Esta semana me deparei com um acontecimento muito engraçado, que me levou a diversas reflexões e acontecimentos do passado.
Meu chefe, mais de quarenta anos de idade, diretor geral de uma indústria no Brasil pertencente a uma multinacional, tirou da pasta de trabalho um maço de figurinhas da copa 2014. Eu automaticamente concluí que eram para seu filho, mas em comentário com outro gerente, ele soltou que as figurinhas eram dele. Eu ri. Achei graça de seu lado criança e mais ainda, admirei sua liberdade e respeito com o seu lado mais importante.

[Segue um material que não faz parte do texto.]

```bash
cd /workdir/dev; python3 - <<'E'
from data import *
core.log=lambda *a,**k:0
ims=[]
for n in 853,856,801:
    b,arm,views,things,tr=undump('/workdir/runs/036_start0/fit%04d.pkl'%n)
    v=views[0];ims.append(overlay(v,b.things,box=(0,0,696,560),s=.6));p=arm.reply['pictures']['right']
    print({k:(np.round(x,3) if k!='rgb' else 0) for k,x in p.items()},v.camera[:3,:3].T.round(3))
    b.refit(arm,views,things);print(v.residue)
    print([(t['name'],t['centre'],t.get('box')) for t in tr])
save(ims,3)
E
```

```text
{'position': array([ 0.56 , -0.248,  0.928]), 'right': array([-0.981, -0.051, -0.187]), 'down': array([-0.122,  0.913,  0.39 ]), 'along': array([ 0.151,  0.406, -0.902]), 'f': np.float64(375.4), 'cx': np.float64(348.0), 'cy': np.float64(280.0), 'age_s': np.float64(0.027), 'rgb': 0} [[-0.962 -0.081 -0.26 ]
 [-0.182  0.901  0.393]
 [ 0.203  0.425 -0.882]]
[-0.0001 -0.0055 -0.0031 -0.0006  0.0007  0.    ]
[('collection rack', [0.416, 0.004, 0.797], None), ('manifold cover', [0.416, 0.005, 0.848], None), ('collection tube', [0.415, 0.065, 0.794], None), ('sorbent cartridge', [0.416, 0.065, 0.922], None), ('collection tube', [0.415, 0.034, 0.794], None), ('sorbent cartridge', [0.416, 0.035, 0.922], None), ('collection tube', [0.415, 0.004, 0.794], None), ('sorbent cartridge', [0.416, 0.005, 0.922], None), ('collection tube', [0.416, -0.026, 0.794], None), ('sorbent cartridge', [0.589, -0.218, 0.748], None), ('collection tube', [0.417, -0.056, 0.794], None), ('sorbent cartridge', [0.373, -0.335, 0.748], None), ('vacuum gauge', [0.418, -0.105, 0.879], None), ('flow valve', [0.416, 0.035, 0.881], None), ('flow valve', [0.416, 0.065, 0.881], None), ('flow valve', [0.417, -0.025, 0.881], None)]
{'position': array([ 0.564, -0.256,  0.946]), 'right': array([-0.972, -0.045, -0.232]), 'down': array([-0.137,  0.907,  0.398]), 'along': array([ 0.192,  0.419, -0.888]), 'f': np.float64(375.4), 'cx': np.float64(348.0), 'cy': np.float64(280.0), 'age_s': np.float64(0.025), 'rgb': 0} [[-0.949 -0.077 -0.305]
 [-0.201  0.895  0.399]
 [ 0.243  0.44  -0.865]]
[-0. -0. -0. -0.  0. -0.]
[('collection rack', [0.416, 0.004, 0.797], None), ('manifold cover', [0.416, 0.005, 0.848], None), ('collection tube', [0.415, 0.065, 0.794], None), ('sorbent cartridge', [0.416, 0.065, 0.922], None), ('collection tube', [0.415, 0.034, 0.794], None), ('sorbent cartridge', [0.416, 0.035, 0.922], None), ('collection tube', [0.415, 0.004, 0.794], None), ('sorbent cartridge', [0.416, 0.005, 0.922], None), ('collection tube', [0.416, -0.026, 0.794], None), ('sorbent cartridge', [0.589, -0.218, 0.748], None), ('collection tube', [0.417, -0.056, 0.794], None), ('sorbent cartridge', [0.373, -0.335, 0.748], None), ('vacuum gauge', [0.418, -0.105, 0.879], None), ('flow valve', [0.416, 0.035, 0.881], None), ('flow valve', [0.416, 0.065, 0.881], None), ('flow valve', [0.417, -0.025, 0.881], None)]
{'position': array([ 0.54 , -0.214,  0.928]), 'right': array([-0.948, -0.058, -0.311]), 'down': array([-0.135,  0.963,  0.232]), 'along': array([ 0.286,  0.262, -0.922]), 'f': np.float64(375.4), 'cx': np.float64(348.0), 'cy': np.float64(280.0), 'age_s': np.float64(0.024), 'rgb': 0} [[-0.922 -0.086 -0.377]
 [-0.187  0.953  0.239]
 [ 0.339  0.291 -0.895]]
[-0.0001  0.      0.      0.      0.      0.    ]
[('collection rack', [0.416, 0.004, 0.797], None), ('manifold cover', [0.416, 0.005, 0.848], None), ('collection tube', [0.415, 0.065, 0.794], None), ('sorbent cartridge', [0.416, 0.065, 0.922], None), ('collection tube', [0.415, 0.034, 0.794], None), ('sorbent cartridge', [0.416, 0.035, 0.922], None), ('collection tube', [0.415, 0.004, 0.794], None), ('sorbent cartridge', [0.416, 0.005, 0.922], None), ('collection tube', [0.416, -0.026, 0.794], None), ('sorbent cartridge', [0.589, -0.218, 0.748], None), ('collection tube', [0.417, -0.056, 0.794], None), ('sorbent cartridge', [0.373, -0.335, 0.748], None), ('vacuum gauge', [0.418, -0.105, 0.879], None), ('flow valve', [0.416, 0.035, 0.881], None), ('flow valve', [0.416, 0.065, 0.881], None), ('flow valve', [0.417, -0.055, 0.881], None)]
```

Coisa que muitos deixam se perder na vida adulta.
Me lembrei de quando meu filho era criança e nada o fazia mais feliz do que comprar ou ganhar um maço de figurinhas. A paixão era tanta, que certa vez, ao perder um álbum do Pokemon, me senti obrigada a fazer cartazes e pregá-los em todos os prédios do condomínio em que morava. Dois dias se passaram e o álbum reapareceu. Todo surrado, mas fez a alegria do menino. Numa outra vez, quando fui em minha primeira viagem à Alemanha, me lembro de ter comprado o seu melhor presente no país: um álbum de figurinhas da Alemanha. Como ele não poderia comprar figurinhas no Brasil, tratei de gastar uma pequena fortuna para que o álbum pudesse ser completado de uma só vez. A caixa da loja me lançou um olhar de repreensão quando pedi cem euros em pacotes de figurinhas. Ela não tentou por nenhum momento disfarçar sua indignação pela minha compra, me tratou como se eu fosse louca. Mas a alegria do meu filho quando recebeu o presente valeu qualquer esforço. Aquilo se tornou um tesouro dentre seus pertences.
Histórias de figurinhas com o meu filho não faltam. Não sei quantos álbuns foram. Talvez dezenas. Mas o prazer de se colecionar é universal, vem de longa data, é histórico, filosófico e terapêutico.
Walter Benjamin, filósofo alemão nascido em 1892 e integrante da Escola de Frankfurt, também era colecionador nato. Avesso, já naquela época, à industrialização dos brinquedos, o filósofo defendia a ideia e importância da imaginação infantil. Benjamin, dentre várias coleções, tinha uma de brinquedos.
Creio que Walter Benjamin se remexeria na tumba se pudesse ver como se encontra o entretenimento infantil nos dias de hoje: tablets, celulares, videogames e toda sorte de tecnologia. Mas em meio a toda a modernidade do século XXI, permanece o hábito da coleção de figurinhas. E consequentemente, arrisco afirmar, a chance de tantos adultos permanecerem fiéis a seu lado mais puro e importante: o seu lado infantil.
Eu não tenho mais a minha coleção de papéis de carta. Me faz falta. Mas de outras formas alimento a criança que existe em mim. Porque no fundo, somos todos crianças brincando, obrigatoriamente, de ser adultos.
Felizes os colecionadores de figurinhas, que mais do que figurinhas, colecionam momentos para as crianças dentro de si mesmos.